La preuve est qu’une dizaine d’autres communautés de la même région, ont aussi demandé leur autonomie.  En fait, les revendications nationalistes ont pris une telle ampleur en Ethiopie que le chef du gouvernement fédéral, Abiy Ahmed, se trouve aujourd’hui très fragilisé. Il ne sait même plus sur quel pied danser. C’est à croire que ce dernier n’est pas victime de sa politique de libéralisation du pays qu’il a impulsée depuis qu’il est arrivé au pouvoir en 2018. Or, on se rappelle, l’arrivée de Abiy Ahmed, très populaire parmi la jeunesse, avait suscité beaucoup d’espoirs au sein notamment de la communauté oromo, première ethnie du pays dont les combattants armés avaient accepté de déposer les armes.
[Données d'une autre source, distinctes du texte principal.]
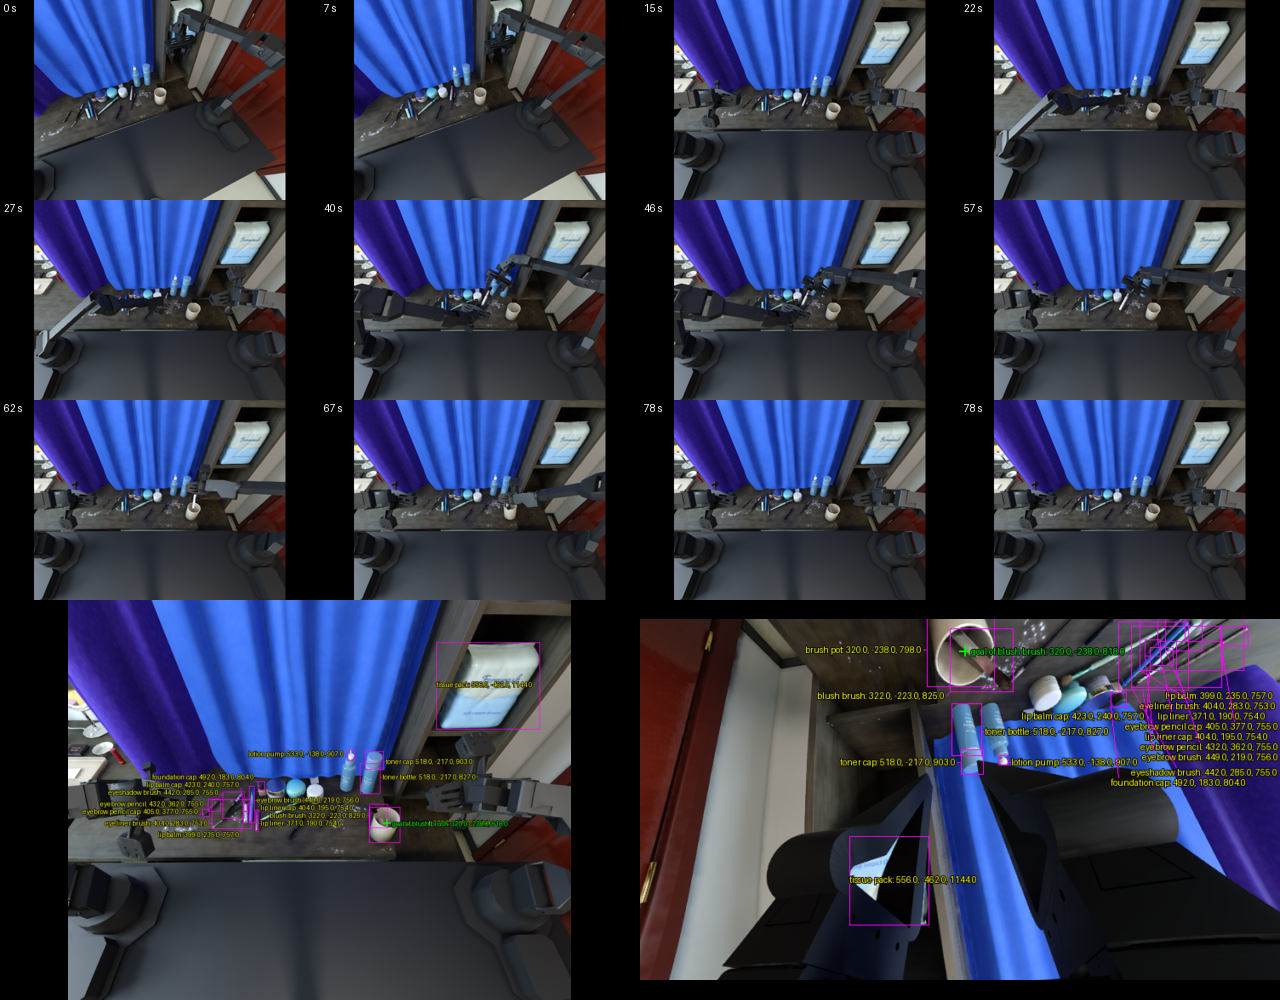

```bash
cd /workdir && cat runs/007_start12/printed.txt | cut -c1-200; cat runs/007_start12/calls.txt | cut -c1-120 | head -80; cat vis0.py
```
Du coup, leur mouvement qu’est le Front de libération oromo (OLP), avait été retiré de la liste des organisations considérées par Addis Abeba, comme « terroristes ». C’est dire que si le chef du gouvernement éthiopien actuel venait à jeter l’éponge, excédé par ces revendications irrédentistes, l’Ethiopie court le risque d’un basculement, surtout quand on sait que dans ce pays, les tensions communautaires ont pignon sur rue. Mais on n’en est pas là. Gageons qu’avec l’entregent qu’on lui connaît, Abiy Ahmed saura trouver la potion magique qui contentera les uns et les autres, tout en préservant l’unité nationale en Ethiopie.